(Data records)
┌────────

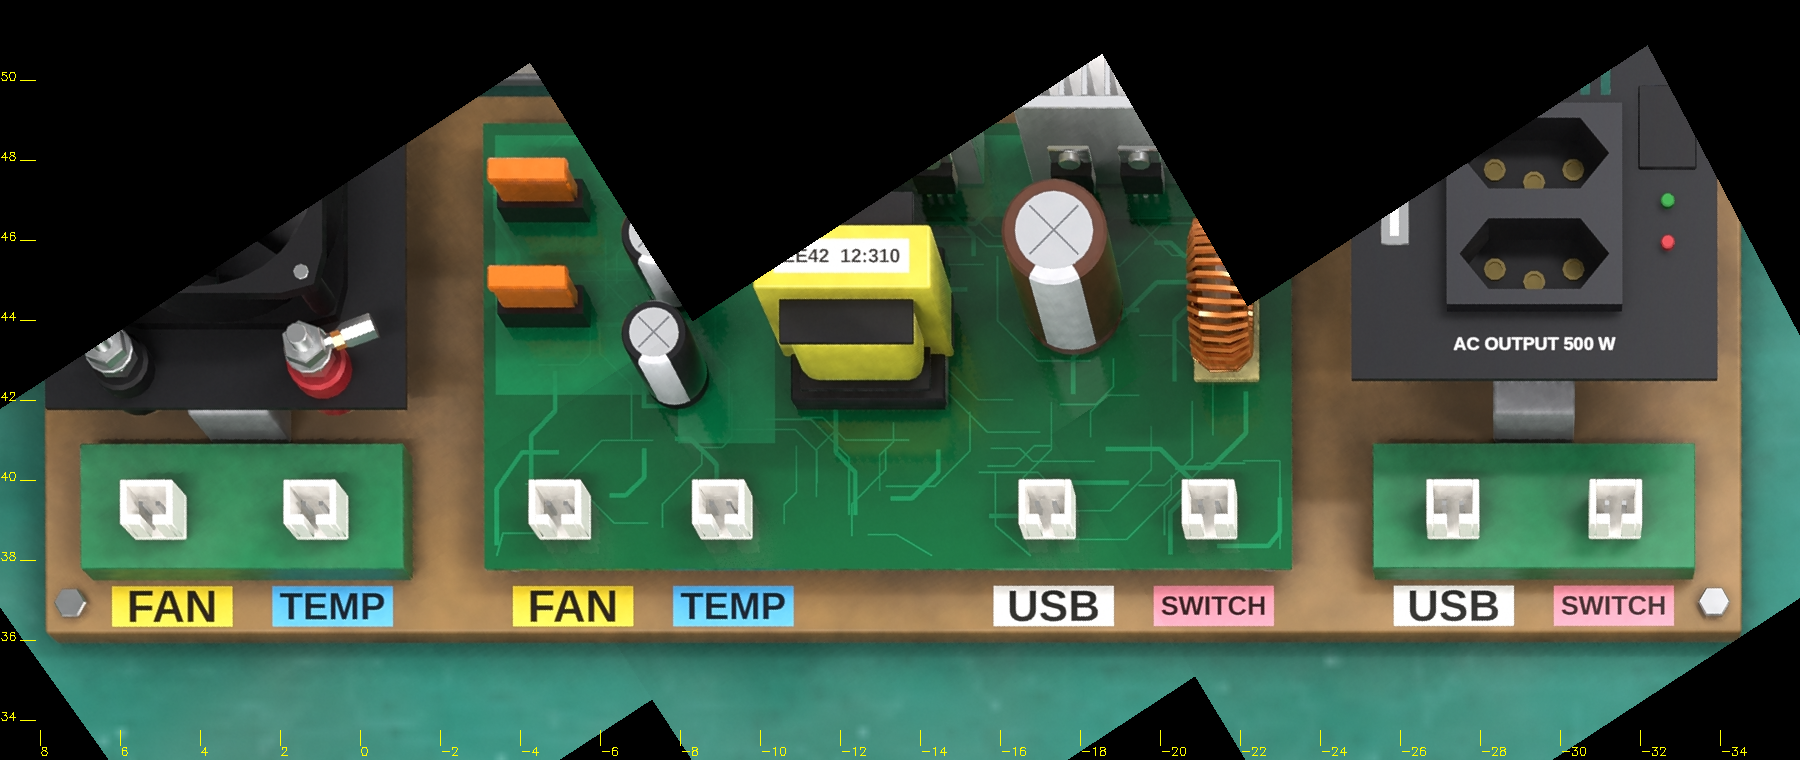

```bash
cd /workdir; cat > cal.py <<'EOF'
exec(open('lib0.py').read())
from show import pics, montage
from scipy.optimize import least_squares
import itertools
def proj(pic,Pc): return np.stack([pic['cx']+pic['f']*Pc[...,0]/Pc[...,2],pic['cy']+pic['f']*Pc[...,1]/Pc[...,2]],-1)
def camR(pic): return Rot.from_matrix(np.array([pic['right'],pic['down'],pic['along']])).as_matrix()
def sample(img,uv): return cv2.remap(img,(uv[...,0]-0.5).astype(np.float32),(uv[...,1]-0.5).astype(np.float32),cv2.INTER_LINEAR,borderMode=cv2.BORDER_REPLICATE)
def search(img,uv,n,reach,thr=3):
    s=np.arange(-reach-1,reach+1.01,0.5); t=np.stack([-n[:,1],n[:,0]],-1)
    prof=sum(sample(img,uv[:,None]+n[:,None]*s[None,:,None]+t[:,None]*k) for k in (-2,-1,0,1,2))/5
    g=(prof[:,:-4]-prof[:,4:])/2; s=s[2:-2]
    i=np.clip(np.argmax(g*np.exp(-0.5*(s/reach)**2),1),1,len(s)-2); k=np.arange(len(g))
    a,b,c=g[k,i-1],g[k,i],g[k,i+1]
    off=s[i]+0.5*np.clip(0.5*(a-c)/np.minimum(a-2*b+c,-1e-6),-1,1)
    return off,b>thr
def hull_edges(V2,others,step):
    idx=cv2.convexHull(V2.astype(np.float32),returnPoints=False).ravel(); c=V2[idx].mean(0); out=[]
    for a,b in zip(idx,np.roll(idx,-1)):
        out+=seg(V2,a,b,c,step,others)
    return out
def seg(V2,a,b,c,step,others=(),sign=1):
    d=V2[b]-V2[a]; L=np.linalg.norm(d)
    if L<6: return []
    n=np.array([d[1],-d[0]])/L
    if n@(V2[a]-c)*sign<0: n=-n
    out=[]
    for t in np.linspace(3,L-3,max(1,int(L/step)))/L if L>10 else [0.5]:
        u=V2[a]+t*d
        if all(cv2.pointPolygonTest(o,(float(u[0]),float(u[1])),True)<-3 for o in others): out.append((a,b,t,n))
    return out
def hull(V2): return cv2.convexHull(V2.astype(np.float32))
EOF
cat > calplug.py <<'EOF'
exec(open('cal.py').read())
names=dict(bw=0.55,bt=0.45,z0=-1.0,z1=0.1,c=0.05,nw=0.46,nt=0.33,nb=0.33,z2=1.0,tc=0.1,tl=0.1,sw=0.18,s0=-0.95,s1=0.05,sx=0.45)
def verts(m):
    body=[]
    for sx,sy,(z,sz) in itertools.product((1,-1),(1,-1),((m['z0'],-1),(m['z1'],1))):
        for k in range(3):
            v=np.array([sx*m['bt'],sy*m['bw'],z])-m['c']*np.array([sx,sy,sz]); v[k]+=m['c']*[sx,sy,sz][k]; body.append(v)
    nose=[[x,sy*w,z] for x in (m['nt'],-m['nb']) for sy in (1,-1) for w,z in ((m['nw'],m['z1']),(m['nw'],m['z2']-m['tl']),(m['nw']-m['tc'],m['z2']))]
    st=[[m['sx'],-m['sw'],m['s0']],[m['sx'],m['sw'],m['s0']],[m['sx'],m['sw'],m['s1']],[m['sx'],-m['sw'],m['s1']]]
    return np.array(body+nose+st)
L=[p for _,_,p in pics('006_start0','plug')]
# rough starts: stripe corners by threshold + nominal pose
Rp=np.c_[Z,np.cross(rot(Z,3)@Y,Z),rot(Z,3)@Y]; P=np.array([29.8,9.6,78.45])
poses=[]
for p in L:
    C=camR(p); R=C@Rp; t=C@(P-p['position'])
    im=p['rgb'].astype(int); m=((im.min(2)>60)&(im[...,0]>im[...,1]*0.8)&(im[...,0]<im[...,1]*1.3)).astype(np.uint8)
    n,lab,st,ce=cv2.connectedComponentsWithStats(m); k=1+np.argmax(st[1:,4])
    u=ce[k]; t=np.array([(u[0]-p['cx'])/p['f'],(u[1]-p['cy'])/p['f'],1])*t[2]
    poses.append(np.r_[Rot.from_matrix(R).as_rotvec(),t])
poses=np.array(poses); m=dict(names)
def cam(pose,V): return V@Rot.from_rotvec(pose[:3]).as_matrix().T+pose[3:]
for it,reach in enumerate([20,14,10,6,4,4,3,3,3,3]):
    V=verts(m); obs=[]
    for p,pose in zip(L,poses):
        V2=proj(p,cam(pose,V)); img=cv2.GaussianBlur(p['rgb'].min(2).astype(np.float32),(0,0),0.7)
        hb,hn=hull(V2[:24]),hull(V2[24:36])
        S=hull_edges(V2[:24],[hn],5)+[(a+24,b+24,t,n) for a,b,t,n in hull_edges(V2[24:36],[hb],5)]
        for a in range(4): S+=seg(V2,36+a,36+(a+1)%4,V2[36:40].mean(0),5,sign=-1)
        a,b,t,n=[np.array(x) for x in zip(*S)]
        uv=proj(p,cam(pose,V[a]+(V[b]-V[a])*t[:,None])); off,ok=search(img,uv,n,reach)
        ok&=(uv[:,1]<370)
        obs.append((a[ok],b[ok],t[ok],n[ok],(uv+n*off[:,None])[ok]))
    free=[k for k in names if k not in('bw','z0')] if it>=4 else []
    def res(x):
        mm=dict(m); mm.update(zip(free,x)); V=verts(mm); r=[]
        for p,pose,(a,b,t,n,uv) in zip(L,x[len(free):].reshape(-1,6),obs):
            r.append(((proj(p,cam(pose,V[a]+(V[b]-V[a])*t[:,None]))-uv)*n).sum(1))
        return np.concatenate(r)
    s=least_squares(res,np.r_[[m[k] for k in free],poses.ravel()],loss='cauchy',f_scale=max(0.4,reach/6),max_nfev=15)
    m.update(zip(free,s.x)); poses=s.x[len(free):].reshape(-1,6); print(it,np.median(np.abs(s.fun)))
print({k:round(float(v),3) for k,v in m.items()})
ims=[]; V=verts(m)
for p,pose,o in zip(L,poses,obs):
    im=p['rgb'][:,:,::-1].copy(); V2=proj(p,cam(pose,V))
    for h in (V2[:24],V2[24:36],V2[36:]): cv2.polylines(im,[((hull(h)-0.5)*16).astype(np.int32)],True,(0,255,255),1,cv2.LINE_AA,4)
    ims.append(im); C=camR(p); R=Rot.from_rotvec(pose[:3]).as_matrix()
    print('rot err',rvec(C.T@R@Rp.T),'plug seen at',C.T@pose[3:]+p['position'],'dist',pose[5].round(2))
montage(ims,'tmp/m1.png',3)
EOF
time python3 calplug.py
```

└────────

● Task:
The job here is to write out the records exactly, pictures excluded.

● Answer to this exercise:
```bash
cd /workdir; cat > cal.py <<'EOF'
exec(open('lib0.py').read())
from show import pics, montage
from scipy.optimize import least_squares
import itertools
def proj(pic,Pc): return np.stack([pic['cx']+pic['f']*Pc[...,0]/Pc[...,2],pic['cy']+pic['f']*Pc[...,1]/Pc[...,2]],-1)
def camR(pic): return Rot.from_matrix(np.array([pic['right'],pic['down'],pic['along']])).as_matrix()
def sample(img,uv): return cv2.remap(img,(uv[...,0]-0.5).astype(np.float32),(uv[...,1]-0.5).astype(np.float32),cv2.INTER_LINEAR,borderMode=cv2.BORDER_REPLICATE)
def search(img,uv,n,reach,thr=3):
    s=np.arange(-reach-1,reach+1.01,0.5); t=np.stack([-n[:,1],n[:,0]],-1)
    prof=sum(sample(img,uv[:,None]+n[:,None]*s[None,:,None]+t[:,None]*k) for k in (-2,-1,0,1,2))/5
    g=(prof[:,:-4]-prof[:,4:])/2; s=s[2:-2]
    i=np.clip(np.argmax(g*np.exp(-0.5*(s/reach)**2),1),1,len(s)-2); k=np.arange(len(g))
    a,b,c=g[k,i-1],g[k,i],g[k,i+1]
    off=s[i]+0.5*np.clip(0.5*(a-c)/np.minimum(a-2*b+c,-1e-6),-1,1)
    return off,b>thr
def hull_edges(V2,others,step):
    idx=cv2.convexHull(V2.astype(np.float32),returnPoints=False).ravel(); c=V2[idx].mean(0); out=[]
    for a,b in zip(idx,np.roll(idx,-1)):
        out+=seg(V2,a,b,c,step,others)
    return out
def seg(V2,a,b,c,step,others=(),sign=1):
    d=V2[b]-V2[a]; L=np.linalg.norm(d)
    if L<6: return []
    n=np.array([d[1],-d[0]])/L
    if n@(V2[a]-c)*sign<0: n=-n
    out=[]
    for t in np.linspace(3,L-3,max(1,int(L/step)))/L if L>10 else [0.5]:
        u=V2[a]+t*d
        if all(cv2.pointPolygonTest(o,(float(u[0]),float(u[1])),True)<-3 for o in others): out.append((a,b,t,n))
    return out
def hull(V2): return cv2.convexHull(V2.astype(np.float32))
EOF
cat > calplug.py <<'EOF'
exec(open('cal.py').read())
names=dict(bw=0.55,bt=0.45,z0=-1.0,z1=0.1,c=0.05,nw=0.46,nt=0.33,nb=0.33,z2=1.0,tc=0.1,tl=0.1,sw=0.18,s0=-0.95,s1=0.05,sx=0.45)
def verts(m):
    body=[]
    for sx,sy,(z,sz) in itertools.product((1,-1),(1,-1),((m['z0'],-1),(m['z1'],1))):
        for k in range(3):
            v=np.array([sx*m['bt'],sy*m['bw'],z])-m['c']*np.array([sx,sy,sz]); v[k]+=m['c']*[sx,sy,sz][k]; body.append(v)
    nose=[[x,sy*w,z] for x in (m['nt'],-m['nb']) for sy in (1,-1) for w,z in ((m['nw'],m['z1']),(m['nw'],m['z2']-m['tl']),(m['nw']-m['tc'],m['z2']))]
    st=[[m['sx'],-m['sw'],m['s0']],[m['sx'],m['sw'],m['s0']],[m['sx'],m['sw'],m['s1']],[m['sx'],-m['sw'],m['s1']]]
    return np.array(body+nose+st)
L=[p for _,_,p in pics('006_start0','plug')]
# rough starts: stripe corners by threshold + nominal pose
Rp=np.c_[Z,np.cross(rot(Z,3)@Y,Z),rot(Z,3)@Y]; P=np.array([29.8,9.6,78.45])
poses=[]
for p in L:
    C=camR(p); R=C@Rp; t=C@(P-p['position'])
    im=p['rgb'].astype(int); m=((im.min(2)>60)&(im[...,0]>im[...,1]*0.8)&(im[...,0]<im[...,1]*1.3)).astype(np.uint8)
    n,lab,st,ce=cv2.connectedComponentsWithStats(m); k=1+np.argmax(st[1:,4])
    u=ce[k]; t=np.array([(u[0]-p['cx'])/p['f'],(u[1]-p['cy'])/p['f'],1])*t[2]
    poses.append(np.r_[Rot.from_matrix(R).as_rotvec(),t])
poses=np.array(poses); m=dict(names)
def cam(pose,V): return V@Rot.from_rotvec(pose[:3]).as_matrix().T+pose[3:]
for it,reach in enumerate([20,14,10,6,4,4,3,3,3,3]):
    V=verts(m); obs=[]
    for p,pose in zip(L,poses):
        V2=proj(p,cam(pose,V)); img=cv2.GaussianBlur(p['rgb'].min(2).astype(np.float32),(0,0),0.7)
        hb,hn=hull(V2[:24]),hull(V2[24:36])
        S=hull_edges(V2[:24],[hn],5)+[(a+24,b+24,t,n) for a,b,t,n in hull_edges(V2[24:36],[hb],5)]
        for a in range(4): S+=seg(V2,36+a,36+(a+1)%4,V2[36:40].mean(0),5,sign=-1)
        a,b,t,n=[np.array(x) for x in zip(*S)]
        uv=proj(p,cam(pose,V[a]+(V[b]-V[a])*t[:,None])); off,ok=search(img,uv,n,reach)
        ok&=(uv[:,1]<370)
        obs.append((a[ok],b[ok],t[ok],n[ok],(uv+n*off[:,None])[ok]))
    free=[k for k in names if k not in('bw','z0')] if it>=4 else []
    def res(x):
        mm=dict(m); mm.update(zip(free,x)); V=verts(mm); r=[]
        for p,pose,(a,b,t,n,uv) in zip(L,x[len(free):].reshape(-1,6),obs):
            r.append(((proj(p,cam(pose,V[a]+(V[b]-V[a])*t[:,None]))-uv)*n).sum(1))
        return np.concatenate(r)
    s=least_squares(res,np.r_[[m[k] for k in free],poses.ravel()],loss='cauchy',f_scale=max(0.4,reach/6),max_nfev=15)
    m.update(zip(free,s.x)); poses=s.x[len(free):].reshape(-1,6); print(it,np.median(np.abs(s.fun)))
print({k:round(float(v),3) for k,v in m.items()})
ims=[]; V=verts(m)
for p,pose,o in zip(L,poses,obs):
    im=p['rgb'][:,:,::-1].copy(); V2=proj(p,cam(pose,V))
    for h in (V2[:24],V2[24:36],V2[36:]): cv2.polylines(im,[((hull(h)-0.5)*16).astype(np.int32)],True,(0,255,255),1,cv2.LINE_AA,4)
    ims.append(im); C=camR(p); R=Rot.from_rotvec(pose[:3]).as_matrix()
    print('rot err',rvec(C.T@R@Rp.T),'plug seen at',C.T@pose[3:]+p['position'],'dist',pose[5].round(2))
montage(ims,'tmp/m1.png',3)
EOF
time python3 calplug.py
```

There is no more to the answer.